Why do you brand the current National Assembly as the worst ever?
I am talking about my own experience, and my lifetime in politics. I have never seen the National Assembly that is corrupt as this one. I have never seen a National Assembly where so many of its principal officers have been implicated in corruption. We have so many of them waiting before a court of law for its matter to be disposed of  for corruption .We have several chairmen of Committees implicated in corruption. This has never been like this in the history of this country.
How do you react to impending plan by the CBN to introduce new naira notes in the country?
Honestly speaking, I don’t think it’s a priority. First and foremost, being a Governor of a Central Bank is an honour in any country. It’s a very powerful position but I am wary about the way Sanusi Lamido Sanusi is going about his duties. The enabling laws of the CBN makes the Governor essentially the monetary Czar of the country, but if the Governor  beyond these responsibilities now chooses to be the economic spokesman of  the Federal Government, then we have a serious problem at hand especially when we have a Governor who has the tendency to be talkative. Being  a Governor of CBN is not a place for extroverts. We have a saying in English that says ‘beauty like power is something not to be talked about. If you have it, flaunt it.  If you have power, you don’t have to talk about it, you simply act and act with the confine of  the law.

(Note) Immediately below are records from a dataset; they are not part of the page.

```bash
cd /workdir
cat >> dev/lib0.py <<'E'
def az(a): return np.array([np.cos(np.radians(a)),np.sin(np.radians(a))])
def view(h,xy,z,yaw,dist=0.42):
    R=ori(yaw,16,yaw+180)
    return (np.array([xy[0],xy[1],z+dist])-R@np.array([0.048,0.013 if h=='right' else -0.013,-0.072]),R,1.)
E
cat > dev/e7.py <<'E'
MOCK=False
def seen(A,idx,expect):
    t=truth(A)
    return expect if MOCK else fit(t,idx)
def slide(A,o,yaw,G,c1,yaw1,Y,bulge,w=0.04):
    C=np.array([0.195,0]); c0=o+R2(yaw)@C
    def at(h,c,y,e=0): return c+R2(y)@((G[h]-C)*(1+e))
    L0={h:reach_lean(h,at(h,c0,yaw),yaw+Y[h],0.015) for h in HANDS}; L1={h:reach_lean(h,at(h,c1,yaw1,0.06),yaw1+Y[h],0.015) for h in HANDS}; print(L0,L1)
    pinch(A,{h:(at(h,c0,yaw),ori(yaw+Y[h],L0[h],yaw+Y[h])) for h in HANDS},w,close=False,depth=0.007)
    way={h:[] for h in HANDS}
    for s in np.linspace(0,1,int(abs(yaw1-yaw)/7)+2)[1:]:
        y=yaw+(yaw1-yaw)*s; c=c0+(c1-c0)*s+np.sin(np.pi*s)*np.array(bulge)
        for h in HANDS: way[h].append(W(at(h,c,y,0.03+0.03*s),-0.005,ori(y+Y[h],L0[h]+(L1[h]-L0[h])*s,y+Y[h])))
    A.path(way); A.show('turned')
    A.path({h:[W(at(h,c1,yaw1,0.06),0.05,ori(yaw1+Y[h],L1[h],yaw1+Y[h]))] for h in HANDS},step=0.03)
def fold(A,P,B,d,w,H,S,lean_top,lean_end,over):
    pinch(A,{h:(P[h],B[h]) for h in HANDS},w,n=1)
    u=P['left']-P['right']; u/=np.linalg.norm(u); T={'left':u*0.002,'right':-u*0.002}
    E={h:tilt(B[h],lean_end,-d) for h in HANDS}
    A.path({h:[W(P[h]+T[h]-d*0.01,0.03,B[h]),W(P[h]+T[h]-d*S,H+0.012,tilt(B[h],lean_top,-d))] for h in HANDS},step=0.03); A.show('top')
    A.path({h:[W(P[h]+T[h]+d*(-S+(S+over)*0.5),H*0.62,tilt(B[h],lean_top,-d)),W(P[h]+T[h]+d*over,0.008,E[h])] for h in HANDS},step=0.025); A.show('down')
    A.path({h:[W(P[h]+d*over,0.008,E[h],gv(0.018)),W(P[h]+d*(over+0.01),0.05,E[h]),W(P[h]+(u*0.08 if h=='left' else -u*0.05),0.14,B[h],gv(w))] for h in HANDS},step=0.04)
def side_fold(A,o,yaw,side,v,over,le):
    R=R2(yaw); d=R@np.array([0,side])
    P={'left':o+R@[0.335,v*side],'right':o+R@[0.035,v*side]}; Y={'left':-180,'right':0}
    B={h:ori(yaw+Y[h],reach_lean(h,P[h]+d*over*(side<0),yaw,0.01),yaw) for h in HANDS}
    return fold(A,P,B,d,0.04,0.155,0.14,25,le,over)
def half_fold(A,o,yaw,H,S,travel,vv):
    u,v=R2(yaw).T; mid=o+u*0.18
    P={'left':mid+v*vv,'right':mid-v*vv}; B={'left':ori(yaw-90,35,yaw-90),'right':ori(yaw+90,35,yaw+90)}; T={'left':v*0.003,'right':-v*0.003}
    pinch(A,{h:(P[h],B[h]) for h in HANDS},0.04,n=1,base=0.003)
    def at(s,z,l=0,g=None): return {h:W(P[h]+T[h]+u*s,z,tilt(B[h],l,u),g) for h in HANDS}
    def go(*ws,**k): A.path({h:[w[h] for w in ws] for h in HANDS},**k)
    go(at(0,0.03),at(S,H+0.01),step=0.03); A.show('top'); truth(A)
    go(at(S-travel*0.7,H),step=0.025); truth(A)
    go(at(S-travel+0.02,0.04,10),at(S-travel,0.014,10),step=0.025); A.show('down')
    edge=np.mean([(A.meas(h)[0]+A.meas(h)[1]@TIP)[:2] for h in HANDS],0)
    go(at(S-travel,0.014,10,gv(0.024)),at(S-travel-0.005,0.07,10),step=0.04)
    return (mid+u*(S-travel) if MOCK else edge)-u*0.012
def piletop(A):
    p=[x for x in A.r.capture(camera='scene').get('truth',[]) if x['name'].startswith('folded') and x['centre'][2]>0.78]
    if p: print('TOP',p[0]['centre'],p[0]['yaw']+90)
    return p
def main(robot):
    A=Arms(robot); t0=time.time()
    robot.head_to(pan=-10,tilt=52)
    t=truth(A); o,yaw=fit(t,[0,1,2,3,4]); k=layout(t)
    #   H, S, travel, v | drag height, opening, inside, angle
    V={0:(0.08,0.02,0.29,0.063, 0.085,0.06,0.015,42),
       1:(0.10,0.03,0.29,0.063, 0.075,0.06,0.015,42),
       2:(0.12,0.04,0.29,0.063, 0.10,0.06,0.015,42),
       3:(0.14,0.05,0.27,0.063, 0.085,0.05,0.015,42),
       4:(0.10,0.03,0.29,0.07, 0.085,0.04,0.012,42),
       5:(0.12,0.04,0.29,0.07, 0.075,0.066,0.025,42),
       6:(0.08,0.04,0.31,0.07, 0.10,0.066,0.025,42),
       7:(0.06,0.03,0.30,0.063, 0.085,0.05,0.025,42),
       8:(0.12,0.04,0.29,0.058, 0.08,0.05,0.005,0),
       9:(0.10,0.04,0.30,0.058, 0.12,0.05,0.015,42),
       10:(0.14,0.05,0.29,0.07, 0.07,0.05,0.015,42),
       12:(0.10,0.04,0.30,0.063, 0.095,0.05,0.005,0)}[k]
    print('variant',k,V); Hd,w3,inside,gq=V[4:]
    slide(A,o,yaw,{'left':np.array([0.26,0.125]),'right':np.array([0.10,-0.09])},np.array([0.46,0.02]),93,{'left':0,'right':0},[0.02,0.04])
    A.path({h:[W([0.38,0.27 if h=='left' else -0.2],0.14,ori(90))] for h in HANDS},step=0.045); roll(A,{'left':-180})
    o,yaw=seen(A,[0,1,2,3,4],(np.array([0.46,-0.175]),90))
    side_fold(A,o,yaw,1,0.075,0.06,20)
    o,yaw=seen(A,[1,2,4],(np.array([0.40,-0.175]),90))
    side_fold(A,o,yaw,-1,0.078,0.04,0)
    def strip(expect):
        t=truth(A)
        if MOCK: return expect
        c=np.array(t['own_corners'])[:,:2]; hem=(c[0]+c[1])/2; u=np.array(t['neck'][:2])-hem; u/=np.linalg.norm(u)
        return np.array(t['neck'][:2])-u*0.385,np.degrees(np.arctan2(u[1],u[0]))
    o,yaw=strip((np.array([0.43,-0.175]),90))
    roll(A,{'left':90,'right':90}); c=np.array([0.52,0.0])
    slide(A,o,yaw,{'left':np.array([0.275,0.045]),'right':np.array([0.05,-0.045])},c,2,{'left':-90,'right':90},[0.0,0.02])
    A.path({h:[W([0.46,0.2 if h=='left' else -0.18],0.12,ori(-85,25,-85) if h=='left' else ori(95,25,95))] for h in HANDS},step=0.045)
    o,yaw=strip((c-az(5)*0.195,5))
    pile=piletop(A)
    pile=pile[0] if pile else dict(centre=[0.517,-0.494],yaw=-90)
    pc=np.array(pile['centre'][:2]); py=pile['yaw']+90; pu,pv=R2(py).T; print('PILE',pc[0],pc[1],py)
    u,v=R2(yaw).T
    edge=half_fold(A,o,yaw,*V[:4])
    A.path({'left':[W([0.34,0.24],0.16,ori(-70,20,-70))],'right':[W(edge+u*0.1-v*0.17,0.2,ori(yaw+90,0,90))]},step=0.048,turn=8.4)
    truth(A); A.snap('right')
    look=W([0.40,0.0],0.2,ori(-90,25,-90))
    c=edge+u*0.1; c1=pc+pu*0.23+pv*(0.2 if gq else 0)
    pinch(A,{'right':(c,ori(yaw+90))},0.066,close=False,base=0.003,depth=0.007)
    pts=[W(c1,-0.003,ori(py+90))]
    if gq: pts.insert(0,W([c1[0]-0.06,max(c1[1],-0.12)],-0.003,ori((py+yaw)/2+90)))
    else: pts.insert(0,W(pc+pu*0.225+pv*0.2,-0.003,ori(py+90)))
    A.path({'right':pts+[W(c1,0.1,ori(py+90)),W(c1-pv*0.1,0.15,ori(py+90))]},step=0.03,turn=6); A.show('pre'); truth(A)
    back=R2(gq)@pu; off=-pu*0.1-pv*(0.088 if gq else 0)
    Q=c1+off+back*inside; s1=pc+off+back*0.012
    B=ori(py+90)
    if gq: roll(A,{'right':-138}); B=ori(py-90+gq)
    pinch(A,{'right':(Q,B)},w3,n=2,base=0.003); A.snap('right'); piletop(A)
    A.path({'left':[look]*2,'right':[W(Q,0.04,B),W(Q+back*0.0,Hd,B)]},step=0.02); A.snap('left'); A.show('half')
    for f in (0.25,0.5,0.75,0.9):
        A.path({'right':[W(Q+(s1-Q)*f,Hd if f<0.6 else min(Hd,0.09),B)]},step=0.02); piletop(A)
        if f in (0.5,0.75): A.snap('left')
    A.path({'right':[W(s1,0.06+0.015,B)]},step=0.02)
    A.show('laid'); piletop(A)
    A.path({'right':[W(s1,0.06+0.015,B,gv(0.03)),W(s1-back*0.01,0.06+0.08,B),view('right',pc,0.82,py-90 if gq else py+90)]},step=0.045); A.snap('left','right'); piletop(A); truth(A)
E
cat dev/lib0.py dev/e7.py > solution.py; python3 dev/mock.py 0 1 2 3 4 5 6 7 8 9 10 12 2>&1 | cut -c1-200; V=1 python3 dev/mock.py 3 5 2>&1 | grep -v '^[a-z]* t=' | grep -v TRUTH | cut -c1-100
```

Its unfortunate we now have a CBN Governor that has developed penchant  for addressing the press at any slightest provocation. Such practice is not helpful and his demeanour is not the demeanour of a CBN Governor. I must remind him that talkative CBN Governors  through histroy always ended up in disaster. I want him to grow out of the euphoria and sit down for the arduous task before him.  Although he has not violated any law so far,  but you can do the right thing the wrong way, you can also do the wrong thing the right way. I think he is doing the right thing but the way he goes about it talking to himself is unfortunate, and not healthy to the system. Nigeria needs a tough CBN Governor giving the roguishness of his predecessors in office. What amazes me about Sanusi Lamido Sanusi is that he has decided to ignore the economic reality on the ground.  If you want to slow an economy, you raise the interest rate but if you want to boost an economy, you lower interest rate. But that is not the priority of the Nigerian economy now. The priority is how you rejuvenate the economy wholistically. I am surprised that since he became the CBN Governor, not a word was heard from him about the poverty level of this country and we have a situation where over 80 percent of the population lives below one US dollar per day. The poverty are somewhat interconnected with the troubles we have in the areas we have security problems now. What he does has a direct bearing on the polity either for good or bad and I am worried that he has done nothing and he is  planning nothing about  poverty. Sanusi Lamido Sanusi’s  priorities are wrong and he has to do something right to get the economy going.